Что дальше-то будет, вздыхаю.
…И тут соображаю, что Али продолжает мне что-то вбивать в голову.
– Что, что ты говоришь, Глеб? – спохватываюсь. – У меня мобила заглючила, ни хрена не слышно.
– Ну ладно, – говорит, – приедем – расскажу. Бывай.
И отключается.
– Ты все понял? – спрашиваю напрягшуюся спину Никитоса.
Тот поворачивается.
– С англичанами все еще хуже, чем мы ожидали?
Я медленно киваю.
Не вовремя я о знакомстве кота с моей девушкой размечтался.
– Похоже, – соглашаюсь. – Или противоречия с клубом перешли в «горячую фазу». Что после их подметного письма пражским контрагентам не удивительно. Но это вряд ли. Там Комбат с ультрас и без нас разберутся. Так что давай сначала ко мне. Потом вы – по своему плану, а я, похоже, работаю.
– Слушай, лидер, – вздыхает сбоку от меня Жека, – может, нам с тобой?
Его вжатый в противоположную от меня дверь младший брательник согласно сопит.
И даже немного шевелится.
Насколько теснота на заднем сиденье позволяет.
Я на секунду задумываюсь.
– Нет, – вздыхаю. – Тебя ждет семья. У Никитоса – наш водитель. А у меня – только кот, которого ко мне сейчас и так привезут. Ну, а если б вы были срочно нужны, Али бы сказал, не постеснялся. Так что валите. Я, как ты говоришь, – лидер, мне и отдуваться…
Жека коротко кивает.
Из него, думаю, мог бы получиться грамотный офицер.
Слуга царю, отец солдатам.
К несчастью для моей страны, такие сейчас в армию не идут.
Идут другие.
Совершенно, блин, иной человеческий материал.
Нормальные, крепкие, честные парни, но элиту из них – лепить и лепить.
А Жека – готовая болванка. Чуть-чуть обтесать, чуть-чуть обучить.
И все дела.
У него и отец военный.
Полковник в отставке, кажется.
Я количеством звезд на погонах его родителя не сильно интересовался, просто знаю, что часть босоногого детства мой верный товарищ провел в отдаленных гарнизонах, раскиданных на просторах нашей необъятной Родины.

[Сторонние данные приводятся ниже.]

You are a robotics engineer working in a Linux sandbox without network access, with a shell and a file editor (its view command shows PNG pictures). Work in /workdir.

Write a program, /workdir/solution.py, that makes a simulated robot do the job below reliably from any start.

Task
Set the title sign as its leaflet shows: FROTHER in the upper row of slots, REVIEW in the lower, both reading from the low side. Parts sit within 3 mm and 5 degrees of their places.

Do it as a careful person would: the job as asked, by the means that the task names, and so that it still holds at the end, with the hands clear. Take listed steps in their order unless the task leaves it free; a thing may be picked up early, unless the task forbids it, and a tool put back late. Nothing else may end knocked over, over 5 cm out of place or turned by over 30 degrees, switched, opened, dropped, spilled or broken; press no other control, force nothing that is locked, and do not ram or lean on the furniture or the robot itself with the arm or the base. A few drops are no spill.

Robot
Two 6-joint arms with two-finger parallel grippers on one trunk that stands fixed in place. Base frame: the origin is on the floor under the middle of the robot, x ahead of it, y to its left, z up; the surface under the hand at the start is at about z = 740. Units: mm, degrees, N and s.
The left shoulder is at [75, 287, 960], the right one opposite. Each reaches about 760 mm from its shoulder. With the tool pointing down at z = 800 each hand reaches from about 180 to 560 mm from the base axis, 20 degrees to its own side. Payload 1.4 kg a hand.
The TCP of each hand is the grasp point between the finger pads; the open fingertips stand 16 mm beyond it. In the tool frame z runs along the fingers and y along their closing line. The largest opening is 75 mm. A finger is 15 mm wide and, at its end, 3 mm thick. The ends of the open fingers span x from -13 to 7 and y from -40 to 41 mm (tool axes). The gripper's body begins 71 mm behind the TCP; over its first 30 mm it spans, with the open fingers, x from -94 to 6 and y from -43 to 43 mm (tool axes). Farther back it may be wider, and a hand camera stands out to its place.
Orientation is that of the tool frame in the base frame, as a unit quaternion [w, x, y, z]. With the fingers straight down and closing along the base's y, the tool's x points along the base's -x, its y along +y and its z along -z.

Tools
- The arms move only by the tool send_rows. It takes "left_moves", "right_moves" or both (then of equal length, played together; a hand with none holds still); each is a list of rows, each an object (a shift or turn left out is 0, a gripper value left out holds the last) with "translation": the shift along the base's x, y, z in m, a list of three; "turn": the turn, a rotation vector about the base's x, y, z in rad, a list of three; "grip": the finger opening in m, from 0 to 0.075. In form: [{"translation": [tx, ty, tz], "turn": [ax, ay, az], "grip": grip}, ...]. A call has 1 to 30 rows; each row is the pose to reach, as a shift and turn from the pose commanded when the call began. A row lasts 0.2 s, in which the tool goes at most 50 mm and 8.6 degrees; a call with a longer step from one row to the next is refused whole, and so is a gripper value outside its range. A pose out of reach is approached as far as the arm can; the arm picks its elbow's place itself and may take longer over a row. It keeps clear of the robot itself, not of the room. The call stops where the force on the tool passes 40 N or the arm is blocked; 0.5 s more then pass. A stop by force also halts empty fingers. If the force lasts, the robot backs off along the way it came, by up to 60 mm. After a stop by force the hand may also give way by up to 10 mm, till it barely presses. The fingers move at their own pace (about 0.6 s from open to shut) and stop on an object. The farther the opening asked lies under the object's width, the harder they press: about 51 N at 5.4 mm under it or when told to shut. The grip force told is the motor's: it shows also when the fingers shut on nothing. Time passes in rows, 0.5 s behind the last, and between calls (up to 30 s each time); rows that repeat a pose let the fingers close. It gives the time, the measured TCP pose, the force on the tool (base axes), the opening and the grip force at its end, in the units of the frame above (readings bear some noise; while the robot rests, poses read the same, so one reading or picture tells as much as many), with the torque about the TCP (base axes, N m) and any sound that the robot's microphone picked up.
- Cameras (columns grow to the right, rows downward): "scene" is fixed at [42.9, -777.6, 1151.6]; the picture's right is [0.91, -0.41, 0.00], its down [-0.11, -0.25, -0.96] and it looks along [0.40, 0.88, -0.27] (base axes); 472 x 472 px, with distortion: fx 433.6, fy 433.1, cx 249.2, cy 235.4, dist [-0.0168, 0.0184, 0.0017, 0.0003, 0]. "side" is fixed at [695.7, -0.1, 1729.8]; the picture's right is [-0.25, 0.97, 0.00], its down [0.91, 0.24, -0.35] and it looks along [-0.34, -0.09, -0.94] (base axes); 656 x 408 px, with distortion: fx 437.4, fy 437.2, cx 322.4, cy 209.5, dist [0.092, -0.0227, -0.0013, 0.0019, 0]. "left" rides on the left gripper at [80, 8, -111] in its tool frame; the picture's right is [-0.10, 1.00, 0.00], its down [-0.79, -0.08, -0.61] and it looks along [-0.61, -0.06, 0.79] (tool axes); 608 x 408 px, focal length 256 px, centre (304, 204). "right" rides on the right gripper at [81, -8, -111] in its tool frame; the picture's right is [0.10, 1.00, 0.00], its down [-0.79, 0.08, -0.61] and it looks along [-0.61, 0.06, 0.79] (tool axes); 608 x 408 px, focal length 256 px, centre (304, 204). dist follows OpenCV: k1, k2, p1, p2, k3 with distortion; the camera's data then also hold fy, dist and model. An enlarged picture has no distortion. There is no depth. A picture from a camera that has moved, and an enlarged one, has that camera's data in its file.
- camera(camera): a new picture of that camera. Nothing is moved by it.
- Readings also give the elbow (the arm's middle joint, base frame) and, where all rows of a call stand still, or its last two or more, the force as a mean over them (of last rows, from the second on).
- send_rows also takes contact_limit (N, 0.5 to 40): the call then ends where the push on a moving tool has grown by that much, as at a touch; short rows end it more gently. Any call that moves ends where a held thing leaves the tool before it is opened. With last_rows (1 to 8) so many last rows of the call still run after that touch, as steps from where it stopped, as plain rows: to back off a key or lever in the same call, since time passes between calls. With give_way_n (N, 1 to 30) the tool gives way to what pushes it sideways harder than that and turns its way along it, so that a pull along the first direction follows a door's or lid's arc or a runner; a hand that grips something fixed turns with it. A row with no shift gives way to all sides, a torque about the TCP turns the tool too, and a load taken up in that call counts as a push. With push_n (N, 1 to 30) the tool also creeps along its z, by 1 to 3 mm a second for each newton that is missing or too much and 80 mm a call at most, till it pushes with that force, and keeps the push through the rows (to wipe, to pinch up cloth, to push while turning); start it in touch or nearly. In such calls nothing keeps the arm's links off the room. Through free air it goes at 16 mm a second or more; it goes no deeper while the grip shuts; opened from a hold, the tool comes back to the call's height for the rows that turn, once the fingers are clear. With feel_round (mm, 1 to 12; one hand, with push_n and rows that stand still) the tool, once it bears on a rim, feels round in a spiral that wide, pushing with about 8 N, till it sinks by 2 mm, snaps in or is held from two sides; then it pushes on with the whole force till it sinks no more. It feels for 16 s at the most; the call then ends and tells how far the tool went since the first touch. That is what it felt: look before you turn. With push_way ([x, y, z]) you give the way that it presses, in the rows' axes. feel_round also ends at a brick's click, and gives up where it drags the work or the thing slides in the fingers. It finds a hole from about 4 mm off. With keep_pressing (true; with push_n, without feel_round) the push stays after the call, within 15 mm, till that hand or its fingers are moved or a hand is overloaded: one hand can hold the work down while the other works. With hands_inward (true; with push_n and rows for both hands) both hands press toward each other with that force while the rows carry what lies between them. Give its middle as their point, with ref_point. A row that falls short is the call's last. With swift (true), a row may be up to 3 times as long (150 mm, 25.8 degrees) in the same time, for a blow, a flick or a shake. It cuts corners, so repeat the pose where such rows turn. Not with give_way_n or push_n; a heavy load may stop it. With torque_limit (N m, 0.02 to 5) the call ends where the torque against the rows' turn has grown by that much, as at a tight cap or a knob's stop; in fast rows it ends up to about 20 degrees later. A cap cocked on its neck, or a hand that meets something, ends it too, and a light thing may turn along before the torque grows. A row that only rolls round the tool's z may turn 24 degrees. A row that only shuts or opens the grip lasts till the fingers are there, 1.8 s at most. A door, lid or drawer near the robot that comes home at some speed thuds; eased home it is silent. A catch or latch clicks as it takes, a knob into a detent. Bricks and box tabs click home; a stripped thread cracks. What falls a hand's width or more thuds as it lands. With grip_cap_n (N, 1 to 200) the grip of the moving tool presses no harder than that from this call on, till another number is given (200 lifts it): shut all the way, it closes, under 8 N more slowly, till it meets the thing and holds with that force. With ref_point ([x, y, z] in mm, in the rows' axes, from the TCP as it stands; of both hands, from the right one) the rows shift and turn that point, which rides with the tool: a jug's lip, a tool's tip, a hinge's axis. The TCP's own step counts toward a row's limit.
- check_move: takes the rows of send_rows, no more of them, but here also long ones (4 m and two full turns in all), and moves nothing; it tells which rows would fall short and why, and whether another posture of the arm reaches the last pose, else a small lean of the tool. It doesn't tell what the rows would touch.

Но в нынешнюю армию Жека, увы, не пойдет.
Хотя я знаю, насколько скучно ему в финансовом отделе конторы штаны протирать.
А что делать?
У парня семья.
И его Ирка не поймет, почему должна отказаться от жизни в столице и неплохой для молодого спеца зарплаты в треху баксов за непыльную работенку финансового клерка ради гарнизонной нищеты и прочей армейской неустроенности.
Говорили мы с ним как-то на эту тему.
Так что знаю, о чем рассказываю.
Не догадываюсь, а именно знаю.
Ладно.
Черт с ним.
Проехали…
…Поэтому, когда мы остановились перед моим подъездом, я просто коротко пожал парням руки, кивнул хорошенькой шоферше, закинул на плечо не сильно тяжелую дорожную сумку и направился в квартиру: принимать душ и звонить в Прагу Злате, извиняться, что мы с ней сегодня долго не пробеседуем.
Извини, дорогая, – устал.
Ага.
И все это следовало сделать до приезда парней.
Потому как их не интересовали ни мой дорожный пот, ни мои романтические пражские сопли.